For anyone who wants to read about what it’s like to question your gender, your identity, your very self, this book is an incredible read. Cyrus’ journey also influenced my years-long process of coming to the decision to finally get my breasts removed, for which I am grateful.

Adult Children of Emotionally Immature Parents

Lindsay C. Gibson

THIS BOOK! Everything in this book made so much sense. If you were raised by emotionally immature parents (clue: most of us were), this book is so validating.

It was also hard to read because it was hard for me to finally realize, at the age of 30, that I will never have the relationship with my parents that I would want to have in a perfect world. Why?

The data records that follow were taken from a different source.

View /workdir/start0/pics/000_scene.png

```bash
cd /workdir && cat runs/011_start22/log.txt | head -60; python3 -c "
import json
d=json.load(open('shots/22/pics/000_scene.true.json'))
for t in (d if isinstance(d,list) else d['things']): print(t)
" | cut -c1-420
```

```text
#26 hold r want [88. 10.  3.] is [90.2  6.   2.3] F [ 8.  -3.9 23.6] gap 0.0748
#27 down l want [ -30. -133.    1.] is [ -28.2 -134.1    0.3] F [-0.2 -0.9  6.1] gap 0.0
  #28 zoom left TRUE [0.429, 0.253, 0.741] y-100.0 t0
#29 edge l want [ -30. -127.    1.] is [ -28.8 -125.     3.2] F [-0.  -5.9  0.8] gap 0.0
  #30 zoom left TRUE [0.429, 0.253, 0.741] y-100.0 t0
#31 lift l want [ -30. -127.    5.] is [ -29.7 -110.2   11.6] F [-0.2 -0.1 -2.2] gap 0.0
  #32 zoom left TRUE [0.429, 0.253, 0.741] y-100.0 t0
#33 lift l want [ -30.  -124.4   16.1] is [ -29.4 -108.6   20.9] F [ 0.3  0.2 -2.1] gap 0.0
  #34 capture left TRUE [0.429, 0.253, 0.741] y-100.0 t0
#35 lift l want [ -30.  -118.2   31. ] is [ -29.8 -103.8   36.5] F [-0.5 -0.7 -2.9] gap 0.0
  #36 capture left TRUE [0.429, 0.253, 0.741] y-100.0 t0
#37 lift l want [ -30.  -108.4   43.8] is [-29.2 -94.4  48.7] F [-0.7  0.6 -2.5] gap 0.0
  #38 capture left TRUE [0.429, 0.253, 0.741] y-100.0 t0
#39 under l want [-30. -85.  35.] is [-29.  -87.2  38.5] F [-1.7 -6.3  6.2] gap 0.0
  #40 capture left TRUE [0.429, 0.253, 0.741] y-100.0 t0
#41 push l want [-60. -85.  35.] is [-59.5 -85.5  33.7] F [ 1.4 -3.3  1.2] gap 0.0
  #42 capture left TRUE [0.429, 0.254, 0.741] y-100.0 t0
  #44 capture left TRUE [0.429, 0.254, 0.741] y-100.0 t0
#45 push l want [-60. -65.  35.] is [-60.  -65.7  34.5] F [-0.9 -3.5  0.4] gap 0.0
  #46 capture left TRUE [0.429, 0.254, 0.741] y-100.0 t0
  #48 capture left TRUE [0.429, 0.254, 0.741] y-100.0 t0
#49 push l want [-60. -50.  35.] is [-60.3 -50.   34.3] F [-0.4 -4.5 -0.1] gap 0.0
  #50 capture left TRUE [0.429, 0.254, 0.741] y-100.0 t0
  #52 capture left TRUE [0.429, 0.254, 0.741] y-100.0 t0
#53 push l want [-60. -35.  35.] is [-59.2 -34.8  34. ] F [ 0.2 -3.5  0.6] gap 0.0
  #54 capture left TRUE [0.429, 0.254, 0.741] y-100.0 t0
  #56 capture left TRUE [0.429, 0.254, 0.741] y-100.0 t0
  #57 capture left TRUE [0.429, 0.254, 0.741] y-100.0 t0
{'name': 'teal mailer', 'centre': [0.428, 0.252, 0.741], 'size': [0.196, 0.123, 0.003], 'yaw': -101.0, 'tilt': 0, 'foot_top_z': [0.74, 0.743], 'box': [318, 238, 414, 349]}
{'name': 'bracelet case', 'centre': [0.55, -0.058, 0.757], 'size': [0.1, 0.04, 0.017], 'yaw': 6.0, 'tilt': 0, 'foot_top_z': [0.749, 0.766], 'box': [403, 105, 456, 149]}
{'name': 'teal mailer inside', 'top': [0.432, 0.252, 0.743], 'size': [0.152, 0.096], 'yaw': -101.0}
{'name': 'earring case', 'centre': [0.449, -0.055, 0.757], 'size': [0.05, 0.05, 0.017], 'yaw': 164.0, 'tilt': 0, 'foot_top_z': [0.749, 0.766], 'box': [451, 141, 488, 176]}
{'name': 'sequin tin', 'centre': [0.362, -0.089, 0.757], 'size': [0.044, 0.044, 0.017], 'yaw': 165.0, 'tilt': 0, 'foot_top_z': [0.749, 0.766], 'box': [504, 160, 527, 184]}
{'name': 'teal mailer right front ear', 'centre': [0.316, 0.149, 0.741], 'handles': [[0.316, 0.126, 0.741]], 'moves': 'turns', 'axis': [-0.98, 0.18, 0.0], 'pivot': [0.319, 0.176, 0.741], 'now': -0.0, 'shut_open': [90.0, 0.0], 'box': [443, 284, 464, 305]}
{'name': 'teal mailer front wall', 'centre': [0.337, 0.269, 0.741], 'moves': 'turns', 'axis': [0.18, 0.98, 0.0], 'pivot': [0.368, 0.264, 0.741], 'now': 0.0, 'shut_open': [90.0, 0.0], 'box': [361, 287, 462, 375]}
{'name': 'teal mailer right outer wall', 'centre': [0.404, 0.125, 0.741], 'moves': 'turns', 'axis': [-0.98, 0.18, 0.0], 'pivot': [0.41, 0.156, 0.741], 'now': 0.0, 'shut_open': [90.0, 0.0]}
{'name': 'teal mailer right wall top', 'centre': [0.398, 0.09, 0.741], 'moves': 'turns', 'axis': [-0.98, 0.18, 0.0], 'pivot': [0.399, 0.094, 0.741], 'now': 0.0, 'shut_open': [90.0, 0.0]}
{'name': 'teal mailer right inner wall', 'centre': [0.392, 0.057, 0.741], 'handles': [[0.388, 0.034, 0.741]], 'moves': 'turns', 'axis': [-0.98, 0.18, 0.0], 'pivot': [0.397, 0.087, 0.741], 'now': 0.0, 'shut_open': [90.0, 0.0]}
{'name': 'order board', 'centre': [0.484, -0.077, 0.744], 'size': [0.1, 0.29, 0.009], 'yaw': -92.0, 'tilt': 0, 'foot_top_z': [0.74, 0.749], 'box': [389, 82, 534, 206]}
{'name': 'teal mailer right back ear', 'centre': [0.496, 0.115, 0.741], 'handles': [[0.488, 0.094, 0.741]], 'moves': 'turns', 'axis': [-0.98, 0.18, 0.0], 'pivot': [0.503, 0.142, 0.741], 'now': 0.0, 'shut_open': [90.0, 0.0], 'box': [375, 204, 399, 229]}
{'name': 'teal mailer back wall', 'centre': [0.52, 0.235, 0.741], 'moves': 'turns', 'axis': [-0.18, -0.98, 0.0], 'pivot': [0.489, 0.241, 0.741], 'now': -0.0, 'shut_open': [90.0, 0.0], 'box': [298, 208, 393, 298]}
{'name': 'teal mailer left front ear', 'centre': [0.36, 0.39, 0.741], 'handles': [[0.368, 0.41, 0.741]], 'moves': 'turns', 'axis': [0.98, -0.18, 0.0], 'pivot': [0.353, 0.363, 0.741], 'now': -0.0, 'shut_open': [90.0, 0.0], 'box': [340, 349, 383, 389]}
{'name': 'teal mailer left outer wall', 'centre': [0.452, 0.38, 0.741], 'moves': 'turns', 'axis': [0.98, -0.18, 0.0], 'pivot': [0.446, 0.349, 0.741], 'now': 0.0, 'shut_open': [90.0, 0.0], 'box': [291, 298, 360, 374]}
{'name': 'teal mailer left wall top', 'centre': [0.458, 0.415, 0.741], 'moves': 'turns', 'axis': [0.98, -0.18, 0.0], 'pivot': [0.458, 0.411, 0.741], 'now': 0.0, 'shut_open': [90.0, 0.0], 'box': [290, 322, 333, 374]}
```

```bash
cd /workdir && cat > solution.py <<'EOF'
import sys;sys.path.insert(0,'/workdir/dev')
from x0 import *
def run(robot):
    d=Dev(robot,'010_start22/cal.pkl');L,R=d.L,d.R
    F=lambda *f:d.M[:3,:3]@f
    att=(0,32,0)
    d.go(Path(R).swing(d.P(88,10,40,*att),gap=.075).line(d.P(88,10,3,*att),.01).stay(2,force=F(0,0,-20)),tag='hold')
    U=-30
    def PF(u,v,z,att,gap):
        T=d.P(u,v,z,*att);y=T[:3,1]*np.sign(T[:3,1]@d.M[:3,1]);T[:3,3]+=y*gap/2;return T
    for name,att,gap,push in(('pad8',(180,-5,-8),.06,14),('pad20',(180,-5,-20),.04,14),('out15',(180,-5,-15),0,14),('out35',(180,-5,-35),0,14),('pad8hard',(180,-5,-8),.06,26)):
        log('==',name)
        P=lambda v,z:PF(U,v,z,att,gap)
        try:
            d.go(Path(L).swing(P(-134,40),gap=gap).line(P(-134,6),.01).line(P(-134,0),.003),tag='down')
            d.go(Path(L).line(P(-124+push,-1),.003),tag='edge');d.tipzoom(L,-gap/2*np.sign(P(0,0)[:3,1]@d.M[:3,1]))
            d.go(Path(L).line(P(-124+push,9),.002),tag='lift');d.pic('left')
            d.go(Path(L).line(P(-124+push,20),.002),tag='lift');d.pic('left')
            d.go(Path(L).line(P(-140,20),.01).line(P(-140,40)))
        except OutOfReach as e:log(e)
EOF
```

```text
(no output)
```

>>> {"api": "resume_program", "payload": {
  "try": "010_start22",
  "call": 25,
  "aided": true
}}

Because my parents aren’t emotionally mature enough to have that relationship with me, and that sucks.

While it was liberating to realize through reading this book that I’m an adult and I can give myself the validation, support, and caring that my parents couldn’t give me when I was a child and don’t give me now, it’s also super sad to realize that your parents are trapped by their pasts and the emotionally immaturity that their parents passed on to them.

At the same time, the book pointed out that by accepting our parents’ limitations, we open the door for potentially having a more authentic relationship with them now, although the author notes that this may not happen and so we shouldn’t hope too much, but it is possible by meeting our parents where they are at.

HIGHLY RECOMMEND!!!

The Dark Side of the Light Chasers

Debbie Ford

So I have some criticisms about this book, but overall, I thought it was a great read and left me with a really positive outlook on things. Debbie talks about accepting all parts of ourselves, the horrible things as well as the positive things, as an agent for genuine healing and transformation.

I loved so many of the concepts and exercises she presented in this work. For anyone who is stuck, struggling to change, or having a hard time viewing themselves with compassion, this book is for you!

What Am I Reading Now?

I read some fiction after reading all these intense books. One of my absolute favorite books is Jonathan Strange & Mr. Norrell by Susanna Clarke, so I read that (I’ve been reading it probably annually since I was 16). Do you love reading books you’ve already read a million times?? Or, just me?